Витольд Гомбрович - Дневник
Нигде вокруг не было милосердия. Ни на грош.
Что же он мог… если снова бумажка зашелестит? (Это было связано с бумажкой.) Но ветерок улегся. Я предпочел слишком не глазеть на него. Хуже всего то, что мне был неизвестен даже приблизительно вид, порода зверя, но уже сам факт, что он появился из ребенка, ассоциированного с собакой и с попугаем и с бумажкой, не прибавлял доверия. Там, на горизонте, поднимались дымы и тянулись туманные струйки. Ребенок? Зверь? Какой? Я ни в коем случае не должен был выходить с этим человеком на прогулку, это было на самом деле неосмотрительно, а теперь надо было бы как-то нырнуть и отцепиться, пока еще не слишком поздно, и действительно, что это мы так стоим тут, на этой возвышенной площади, одни, тет-а-тет, и никого, кроме нас… надо бы оторваться от него. Но как оторваться? Быстро, быстро, потому что в любой момент может зашелестеть бумажка… действительно смешно получается: он так похож на меня — и носом, и ушами, и ногами, — а я совершенно не представляю, чего можно от него ожидать!

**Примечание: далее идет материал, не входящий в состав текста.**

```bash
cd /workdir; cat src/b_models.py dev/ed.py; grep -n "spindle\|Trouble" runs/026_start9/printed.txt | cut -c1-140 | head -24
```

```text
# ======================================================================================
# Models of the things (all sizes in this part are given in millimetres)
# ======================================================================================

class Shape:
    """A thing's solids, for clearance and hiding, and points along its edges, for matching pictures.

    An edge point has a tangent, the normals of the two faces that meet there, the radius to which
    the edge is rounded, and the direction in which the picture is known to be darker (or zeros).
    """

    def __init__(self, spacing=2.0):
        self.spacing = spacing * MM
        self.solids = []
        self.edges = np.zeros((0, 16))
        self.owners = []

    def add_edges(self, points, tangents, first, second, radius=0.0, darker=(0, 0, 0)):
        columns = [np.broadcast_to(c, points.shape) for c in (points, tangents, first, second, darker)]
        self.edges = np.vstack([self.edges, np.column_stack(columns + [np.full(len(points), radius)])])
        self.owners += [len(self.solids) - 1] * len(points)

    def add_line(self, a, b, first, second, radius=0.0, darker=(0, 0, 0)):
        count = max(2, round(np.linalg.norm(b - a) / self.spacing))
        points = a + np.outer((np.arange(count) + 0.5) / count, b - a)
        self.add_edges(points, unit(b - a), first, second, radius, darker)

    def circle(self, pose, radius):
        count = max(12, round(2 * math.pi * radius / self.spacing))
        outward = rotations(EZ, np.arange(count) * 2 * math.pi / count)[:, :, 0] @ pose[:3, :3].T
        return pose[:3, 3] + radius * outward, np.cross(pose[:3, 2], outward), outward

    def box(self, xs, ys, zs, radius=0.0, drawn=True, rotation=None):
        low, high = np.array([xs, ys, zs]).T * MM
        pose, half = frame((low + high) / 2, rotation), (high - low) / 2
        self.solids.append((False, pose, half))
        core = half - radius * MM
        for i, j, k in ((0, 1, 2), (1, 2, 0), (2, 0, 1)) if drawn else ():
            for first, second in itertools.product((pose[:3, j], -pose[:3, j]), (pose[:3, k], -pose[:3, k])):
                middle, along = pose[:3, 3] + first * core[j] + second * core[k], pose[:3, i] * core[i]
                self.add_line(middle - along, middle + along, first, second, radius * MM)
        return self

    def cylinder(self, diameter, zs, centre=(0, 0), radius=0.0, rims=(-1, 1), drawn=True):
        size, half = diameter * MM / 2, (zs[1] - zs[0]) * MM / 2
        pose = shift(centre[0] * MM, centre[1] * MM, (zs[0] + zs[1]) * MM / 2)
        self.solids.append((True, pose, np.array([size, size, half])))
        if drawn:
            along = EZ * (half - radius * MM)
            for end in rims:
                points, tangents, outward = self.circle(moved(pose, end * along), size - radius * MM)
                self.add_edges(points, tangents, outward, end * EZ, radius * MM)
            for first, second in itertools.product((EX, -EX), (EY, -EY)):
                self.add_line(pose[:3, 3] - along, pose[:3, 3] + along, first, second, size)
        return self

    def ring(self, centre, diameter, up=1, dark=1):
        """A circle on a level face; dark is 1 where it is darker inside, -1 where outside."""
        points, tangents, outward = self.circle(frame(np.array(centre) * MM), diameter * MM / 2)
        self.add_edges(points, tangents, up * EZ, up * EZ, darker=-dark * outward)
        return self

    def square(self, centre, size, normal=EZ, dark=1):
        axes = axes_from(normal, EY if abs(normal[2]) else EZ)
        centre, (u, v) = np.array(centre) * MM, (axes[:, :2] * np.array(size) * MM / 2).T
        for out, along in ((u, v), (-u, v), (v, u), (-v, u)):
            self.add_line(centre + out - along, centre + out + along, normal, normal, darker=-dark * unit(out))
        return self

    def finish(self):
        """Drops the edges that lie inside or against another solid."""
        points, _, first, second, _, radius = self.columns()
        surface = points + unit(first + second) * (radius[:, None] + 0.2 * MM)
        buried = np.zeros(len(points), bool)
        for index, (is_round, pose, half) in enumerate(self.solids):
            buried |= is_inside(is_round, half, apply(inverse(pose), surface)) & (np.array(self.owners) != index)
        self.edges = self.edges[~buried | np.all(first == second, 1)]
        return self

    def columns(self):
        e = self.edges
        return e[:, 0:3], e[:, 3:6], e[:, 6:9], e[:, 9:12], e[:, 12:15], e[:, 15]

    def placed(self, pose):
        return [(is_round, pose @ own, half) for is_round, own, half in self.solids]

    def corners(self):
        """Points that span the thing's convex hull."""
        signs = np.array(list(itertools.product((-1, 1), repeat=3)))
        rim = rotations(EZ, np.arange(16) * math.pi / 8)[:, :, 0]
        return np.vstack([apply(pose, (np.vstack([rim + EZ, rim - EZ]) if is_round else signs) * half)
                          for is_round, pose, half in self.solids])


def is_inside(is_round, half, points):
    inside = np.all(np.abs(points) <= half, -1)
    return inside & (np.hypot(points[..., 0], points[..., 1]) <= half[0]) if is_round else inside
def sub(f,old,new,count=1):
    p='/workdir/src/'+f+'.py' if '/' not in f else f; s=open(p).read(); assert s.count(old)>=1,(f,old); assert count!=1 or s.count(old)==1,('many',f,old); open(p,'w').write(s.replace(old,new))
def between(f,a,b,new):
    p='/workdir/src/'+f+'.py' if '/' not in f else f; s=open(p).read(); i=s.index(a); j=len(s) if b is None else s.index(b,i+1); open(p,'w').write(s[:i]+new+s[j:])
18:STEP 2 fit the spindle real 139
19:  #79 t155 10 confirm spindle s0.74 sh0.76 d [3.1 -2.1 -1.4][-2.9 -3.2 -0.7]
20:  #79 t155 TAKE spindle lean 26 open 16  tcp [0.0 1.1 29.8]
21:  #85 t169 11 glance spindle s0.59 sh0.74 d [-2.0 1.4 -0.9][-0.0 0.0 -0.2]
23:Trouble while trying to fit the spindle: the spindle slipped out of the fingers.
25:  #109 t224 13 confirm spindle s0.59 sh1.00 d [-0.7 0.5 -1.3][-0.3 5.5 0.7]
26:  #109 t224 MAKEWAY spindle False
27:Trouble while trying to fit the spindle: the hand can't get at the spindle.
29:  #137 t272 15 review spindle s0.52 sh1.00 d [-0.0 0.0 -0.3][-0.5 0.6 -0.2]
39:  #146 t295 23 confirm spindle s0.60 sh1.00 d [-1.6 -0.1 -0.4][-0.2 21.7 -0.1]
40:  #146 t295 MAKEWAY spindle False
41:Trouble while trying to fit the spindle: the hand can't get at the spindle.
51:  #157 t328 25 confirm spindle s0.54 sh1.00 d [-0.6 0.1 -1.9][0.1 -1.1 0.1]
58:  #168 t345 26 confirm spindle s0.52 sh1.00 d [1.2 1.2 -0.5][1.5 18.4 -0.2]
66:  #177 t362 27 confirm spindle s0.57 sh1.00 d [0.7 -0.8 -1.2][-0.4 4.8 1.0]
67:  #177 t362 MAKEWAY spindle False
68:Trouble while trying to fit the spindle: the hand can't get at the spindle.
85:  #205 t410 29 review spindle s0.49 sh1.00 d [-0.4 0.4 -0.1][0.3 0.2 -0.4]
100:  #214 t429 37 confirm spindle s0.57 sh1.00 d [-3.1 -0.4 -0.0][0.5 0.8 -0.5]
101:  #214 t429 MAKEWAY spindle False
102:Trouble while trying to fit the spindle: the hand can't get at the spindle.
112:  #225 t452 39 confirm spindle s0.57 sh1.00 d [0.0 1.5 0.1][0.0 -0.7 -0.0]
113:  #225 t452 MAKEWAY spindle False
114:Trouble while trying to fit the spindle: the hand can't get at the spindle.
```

Я рассчитал так: после моего внезапного отрыва он какое-то время еще оставался бы на месте, а я в течение этого времени быстро преодолел бы лестницу и оказался бы в самом низу. Только вот как бы так отойти, чтобы было неожиданно?.. Я внутренне затих; и тогда под воздействием моего молчания ко мне вернулось то, другое молчание, молчание, с каким мы приняли господина, спросившего нас об улице Корриентес; то, тогдашнее наше молчание вернулось ко мне вместе с той глухотой, слепотой, и в этой-то вот глухоте и слепоте я расстался с ним, взял и внезапно ушел!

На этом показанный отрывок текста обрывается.